Just How Much CAN is in 3.6.5?

I know there is a fare amount of work that’s popped up around CAN support. With @olliw42, @mike, @MGeo, @ppoirier, @jpkh, and @siddharth there’s a lot going on. I’m looking at what I can accomplish with non-BetaCopter firmware because I want to make sure it’ll work for someone that’s running release code. In looking through the codebase, I see AP_UAVCAN and it’s derivatives, but there is also CAN code in AP_HAL_ChibiOS. What’s the story with the ChibiOS specific CAN code? I’d like to be able to pickup the data that I otherwise would via Mavlink from a UART. Can I do that with 3.6.5?

For example, does the SLCAN adapter from @olliw42 interact with the code in AP_UAVCAN/AP_UAVCAN_SLCAN.h by @siddharth (and @Pavel_Kirienko)? What is the “SL” in SLCAN? When I get the adapter, should I just be looking at what CAN messages are going across the wire? Are all message sent all the time?

SL is “serial line”, and is basically a bridge to communicate using CAN over a UART.
The SLCAN code in ArduPilot is an alternative to using an SLCAN adapter. Basically it means you can connect to the uavcan GUI directly from the autopilot over USB.
The CAN code within the ChibiOS HAL is basically just how the HAL links to the uavcan library. There’ll be something in the Linux HAL too.

In the hardware CAN devices thread, at the beginning:

and over in RCGroups in the same thread there is a “feature matrix” chart which shows what is supported where.

OK. That makes sense. As for “mavlink-esque” data, I would need the Mavlink node which I believe is BetaCopter only.

right and I said over there, Mavlink node is missing from the matrix.

So you did not understand over there? CANbus has it’s own messages it is not Mavlink.

I know it has its own messages. That’s why I said “mavlink-esque”. I don’t know of any other way to describe it. Ok, let’s call it “telemetry+” then. For example, if I wanted to make an OSD that sat on the bus, or a companion computer which is on the bus too. I need that level of detail.

The bridge is like an SLCAN for MIssion Planner.
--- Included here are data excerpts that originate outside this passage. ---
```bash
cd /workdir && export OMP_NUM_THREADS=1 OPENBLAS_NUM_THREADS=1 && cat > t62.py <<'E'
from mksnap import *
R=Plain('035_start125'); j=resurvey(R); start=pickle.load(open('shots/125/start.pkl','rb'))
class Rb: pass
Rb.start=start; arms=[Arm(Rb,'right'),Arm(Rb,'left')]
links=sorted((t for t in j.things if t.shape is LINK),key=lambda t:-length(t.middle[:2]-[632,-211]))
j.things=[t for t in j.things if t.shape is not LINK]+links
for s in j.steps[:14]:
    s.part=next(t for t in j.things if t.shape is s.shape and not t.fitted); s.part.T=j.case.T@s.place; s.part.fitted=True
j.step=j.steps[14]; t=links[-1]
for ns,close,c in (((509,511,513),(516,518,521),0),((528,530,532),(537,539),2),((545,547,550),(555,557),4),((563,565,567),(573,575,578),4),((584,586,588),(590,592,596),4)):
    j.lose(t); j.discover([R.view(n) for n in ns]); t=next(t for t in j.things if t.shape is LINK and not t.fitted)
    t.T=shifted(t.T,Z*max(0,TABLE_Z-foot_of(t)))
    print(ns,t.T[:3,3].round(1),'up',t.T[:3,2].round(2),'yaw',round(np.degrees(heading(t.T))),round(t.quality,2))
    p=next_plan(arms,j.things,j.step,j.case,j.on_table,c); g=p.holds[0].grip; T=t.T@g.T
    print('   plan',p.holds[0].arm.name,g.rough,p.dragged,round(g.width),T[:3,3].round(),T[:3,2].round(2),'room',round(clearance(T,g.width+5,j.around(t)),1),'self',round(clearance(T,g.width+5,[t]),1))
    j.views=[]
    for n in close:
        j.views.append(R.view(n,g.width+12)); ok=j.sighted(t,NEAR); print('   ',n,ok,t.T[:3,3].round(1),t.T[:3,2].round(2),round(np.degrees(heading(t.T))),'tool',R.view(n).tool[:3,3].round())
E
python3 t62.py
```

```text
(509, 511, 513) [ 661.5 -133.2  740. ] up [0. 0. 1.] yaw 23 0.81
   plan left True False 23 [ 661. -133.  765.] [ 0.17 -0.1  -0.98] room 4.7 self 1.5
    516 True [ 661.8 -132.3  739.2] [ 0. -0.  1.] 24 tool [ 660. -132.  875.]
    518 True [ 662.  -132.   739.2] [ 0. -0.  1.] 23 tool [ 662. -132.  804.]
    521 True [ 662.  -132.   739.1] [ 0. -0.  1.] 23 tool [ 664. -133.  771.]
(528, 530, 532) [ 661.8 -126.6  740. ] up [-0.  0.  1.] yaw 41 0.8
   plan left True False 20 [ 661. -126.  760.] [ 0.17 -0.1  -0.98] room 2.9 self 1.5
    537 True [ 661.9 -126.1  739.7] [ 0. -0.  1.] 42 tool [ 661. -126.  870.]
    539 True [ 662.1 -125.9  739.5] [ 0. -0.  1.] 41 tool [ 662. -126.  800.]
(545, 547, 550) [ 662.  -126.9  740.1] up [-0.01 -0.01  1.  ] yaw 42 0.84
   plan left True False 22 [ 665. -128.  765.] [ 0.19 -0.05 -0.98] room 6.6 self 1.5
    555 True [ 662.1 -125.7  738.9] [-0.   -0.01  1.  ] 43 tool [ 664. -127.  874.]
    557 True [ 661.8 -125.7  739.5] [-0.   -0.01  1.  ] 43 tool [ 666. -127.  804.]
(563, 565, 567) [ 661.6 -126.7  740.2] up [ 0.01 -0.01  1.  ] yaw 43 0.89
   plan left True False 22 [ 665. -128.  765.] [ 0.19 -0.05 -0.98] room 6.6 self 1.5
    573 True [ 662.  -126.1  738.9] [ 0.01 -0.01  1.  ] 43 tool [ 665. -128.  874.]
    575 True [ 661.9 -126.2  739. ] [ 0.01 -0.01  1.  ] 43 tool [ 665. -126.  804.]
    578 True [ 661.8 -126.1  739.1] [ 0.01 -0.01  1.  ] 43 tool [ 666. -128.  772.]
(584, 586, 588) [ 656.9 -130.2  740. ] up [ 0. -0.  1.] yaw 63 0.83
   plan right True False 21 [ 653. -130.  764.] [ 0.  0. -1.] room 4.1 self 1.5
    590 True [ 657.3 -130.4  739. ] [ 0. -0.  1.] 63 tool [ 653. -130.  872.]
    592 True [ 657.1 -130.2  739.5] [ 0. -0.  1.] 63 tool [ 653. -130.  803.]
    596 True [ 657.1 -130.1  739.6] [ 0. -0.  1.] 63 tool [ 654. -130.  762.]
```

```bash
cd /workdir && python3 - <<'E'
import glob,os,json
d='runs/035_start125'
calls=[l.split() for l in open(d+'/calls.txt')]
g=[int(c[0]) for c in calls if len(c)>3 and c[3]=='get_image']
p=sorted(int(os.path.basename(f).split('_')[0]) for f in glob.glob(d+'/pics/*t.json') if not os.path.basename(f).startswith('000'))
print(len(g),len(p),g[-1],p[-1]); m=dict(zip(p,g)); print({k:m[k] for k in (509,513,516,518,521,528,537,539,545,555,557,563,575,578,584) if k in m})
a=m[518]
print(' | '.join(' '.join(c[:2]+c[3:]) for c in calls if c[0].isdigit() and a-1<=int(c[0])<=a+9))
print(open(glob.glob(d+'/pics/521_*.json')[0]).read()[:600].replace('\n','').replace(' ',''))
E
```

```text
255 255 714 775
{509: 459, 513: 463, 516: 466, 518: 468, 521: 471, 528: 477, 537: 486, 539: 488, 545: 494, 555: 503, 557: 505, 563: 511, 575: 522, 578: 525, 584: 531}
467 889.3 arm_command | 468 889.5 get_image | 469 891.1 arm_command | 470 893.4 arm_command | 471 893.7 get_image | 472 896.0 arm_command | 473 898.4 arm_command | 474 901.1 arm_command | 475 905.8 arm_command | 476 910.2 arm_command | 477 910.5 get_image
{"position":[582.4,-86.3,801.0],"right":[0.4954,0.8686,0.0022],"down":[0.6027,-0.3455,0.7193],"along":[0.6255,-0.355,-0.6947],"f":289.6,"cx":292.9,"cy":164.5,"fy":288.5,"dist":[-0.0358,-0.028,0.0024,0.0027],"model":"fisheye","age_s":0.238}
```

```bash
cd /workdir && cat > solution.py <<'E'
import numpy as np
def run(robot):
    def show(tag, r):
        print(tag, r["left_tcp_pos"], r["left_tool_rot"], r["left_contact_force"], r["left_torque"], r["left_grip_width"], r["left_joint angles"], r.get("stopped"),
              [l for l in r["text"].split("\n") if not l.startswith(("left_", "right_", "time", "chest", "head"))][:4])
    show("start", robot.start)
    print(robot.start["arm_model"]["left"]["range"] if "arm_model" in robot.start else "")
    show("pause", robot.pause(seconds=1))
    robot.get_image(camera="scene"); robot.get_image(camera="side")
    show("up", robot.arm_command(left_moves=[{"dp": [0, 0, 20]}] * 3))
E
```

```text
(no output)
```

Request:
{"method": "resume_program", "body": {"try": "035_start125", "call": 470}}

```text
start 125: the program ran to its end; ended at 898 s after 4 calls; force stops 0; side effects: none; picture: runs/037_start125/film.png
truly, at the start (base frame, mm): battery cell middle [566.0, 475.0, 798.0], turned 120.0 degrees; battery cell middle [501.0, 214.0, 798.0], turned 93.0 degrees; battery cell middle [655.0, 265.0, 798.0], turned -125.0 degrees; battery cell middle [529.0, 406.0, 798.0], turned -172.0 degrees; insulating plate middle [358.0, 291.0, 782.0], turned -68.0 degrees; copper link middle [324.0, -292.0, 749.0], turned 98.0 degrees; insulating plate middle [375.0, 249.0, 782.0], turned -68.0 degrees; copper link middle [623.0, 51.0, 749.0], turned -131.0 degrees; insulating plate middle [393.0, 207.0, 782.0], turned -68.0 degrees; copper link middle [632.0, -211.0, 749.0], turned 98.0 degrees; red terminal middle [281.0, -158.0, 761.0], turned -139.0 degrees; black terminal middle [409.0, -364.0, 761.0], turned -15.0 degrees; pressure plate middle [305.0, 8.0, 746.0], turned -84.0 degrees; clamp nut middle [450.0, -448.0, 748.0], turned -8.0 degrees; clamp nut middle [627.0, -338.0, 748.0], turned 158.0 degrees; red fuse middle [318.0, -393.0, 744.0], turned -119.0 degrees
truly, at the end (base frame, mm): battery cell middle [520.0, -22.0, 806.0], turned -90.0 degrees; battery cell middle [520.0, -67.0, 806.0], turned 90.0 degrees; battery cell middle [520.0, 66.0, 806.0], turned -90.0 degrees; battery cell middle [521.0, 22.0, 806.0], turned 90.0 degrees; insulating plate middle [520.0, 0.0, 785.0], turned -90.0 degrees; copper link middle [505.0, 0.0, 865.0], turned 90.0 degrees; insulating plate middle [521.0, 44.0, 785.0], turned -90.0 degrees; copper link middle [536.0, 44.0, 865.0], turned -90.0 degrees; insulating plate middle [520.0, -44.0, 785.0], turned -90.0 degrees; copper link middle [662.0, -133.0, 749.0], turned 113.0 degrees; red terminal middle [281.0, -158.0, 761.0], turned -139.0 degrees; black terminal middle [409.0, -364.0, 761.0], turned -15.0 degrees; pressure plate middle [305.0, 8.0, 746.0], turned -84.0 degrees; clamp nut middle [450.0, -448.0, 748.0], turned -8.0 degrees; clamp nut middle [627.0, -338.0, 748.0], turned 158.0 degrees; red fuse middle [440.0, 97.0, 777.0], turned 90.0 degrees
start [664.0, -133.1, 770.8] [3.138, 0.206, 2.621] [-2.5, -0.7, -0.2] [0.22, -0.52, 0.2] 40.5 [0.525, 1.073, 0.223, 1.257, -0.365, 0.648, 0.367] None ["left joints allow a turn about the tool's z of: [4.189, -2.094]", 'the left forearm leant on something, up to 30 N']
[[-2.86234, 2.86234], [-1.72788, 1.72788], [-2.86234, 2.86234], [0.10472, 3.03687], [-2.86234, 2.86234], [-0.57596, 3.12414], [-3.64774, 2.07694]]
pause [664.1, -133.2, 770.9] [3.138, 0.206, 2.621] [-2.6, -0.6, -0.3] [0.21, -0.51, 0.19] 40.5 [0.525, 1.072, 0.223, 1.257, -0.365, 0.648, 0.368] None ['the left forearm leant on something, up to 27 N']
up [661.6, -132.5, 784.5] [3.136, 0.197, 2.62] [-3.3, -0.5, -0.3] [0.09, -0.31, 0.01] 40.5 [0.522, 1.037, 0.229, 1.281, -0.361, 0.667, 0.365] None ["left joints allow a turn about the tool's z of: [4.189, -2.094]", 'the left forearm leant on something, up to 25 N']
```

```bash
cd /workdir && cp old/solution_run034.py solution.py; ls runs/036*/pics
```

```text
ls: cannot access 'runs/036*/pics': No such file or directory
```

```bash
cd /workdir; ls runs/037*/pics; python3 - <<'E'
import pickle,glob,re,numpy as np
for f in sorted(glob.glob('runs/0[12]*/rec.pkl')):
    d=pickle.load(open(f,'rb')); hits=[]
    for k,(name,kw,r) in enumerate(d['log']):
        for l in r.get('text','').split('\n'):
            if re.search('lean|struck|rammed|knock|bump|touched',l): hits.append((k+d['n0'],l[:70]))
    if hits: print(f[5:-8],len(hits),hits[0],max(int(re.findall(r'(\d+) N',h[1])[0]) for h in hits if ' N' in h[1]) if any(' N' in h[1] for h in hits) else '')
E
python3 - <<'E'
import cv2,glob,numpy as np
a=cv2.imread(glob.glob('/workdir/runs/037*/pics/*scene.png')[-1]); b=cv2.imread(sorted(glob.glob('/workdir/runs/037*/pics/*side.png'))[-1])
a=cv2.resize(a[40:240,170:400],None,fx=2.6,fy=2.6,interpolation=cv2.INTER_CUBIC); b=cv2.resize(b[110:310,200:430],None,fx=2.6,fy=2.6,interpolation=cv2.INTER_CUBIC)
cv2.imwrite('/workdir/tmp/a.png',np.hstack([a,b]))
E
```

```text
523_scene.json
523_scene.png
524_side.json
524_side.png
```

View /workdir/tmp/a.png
Just like Mission Planner when plugged into an FC can read the parameter list from the FC, the bridge can allow Mission Planner to "see’ the CAN devices, connect to them, and read the messages from those devices, showing up as parameters which can be modified and written back.

Just like when you download the parameters from your Pixhawk when you connect, with the bridge you can connect to say a CAN ESC and read it’s messages.

If you are talking about making your own CAN devices that is not a simple task. Each CAN device has it’s own microprocessor to keep track of it’s messages and respond to requests on the bus for it’s data. SO it is not as simple as say a serial stream of data being sent from one device to another with some kind of handshaking.

Theoretically a CAN gimbal could request CAN GPS data directly without going through the flight controller at all.

You could use the UART node to connect telemetry data from the Pixhawk to your OSD, with the Universal node “translating” or more correctly maybe interfacing CANbus to the serial interface of the OSD. This is more of a tunnel where it is not designed to present anything of the OSD to the bus.

Am I answering your question or making it worse :slight_smile:

That last part is what I wanted. Tunneling. That’s a BetaCopter thing, right?

yes. Olli has implemented tunneling in betacopter, @MagicRuB has a different implementation in a PR to ArduPilot master, but it’s not ready/merged yet.

Hello @davidbitton and welcome to the small group of uavcan enthusiasts , that will certainly gain popularity as we get acces to affordable components and a better integration to ArduPilot.

that explains things. I saw a reference to @MagicRuB in a code file I was looking at last night. Perhaps for my use case, a UAVCAN Telemetry node would be more appropriate. As I understand, Mavlink can be a bit verbose, so stripping it down to the bare necessities would produce less traffic on the bus. Should I talk to @Pavel_Kirienko about adding to the UAVCAN spec first? I can always work with @MGeo’s setup to build on.

Take a look at this, I think this is a milestone in the UAVCAN adoption:

I’m going through the code now. I’m guessing @tridge must intend on us deriving from AP_Periph.

AP_Periph is actually quite a clever idea. Ultimately I see it as a way to share device drivers between the flight controller code, and canbus peripherals. So if we add a new compass/airspeed sensor/lidar etc, the driver only needs to be written once.

yep. I was looking over @night_ghost’s MinimOSD rewrite, and it’s pretty clear what info is required for an OSD node.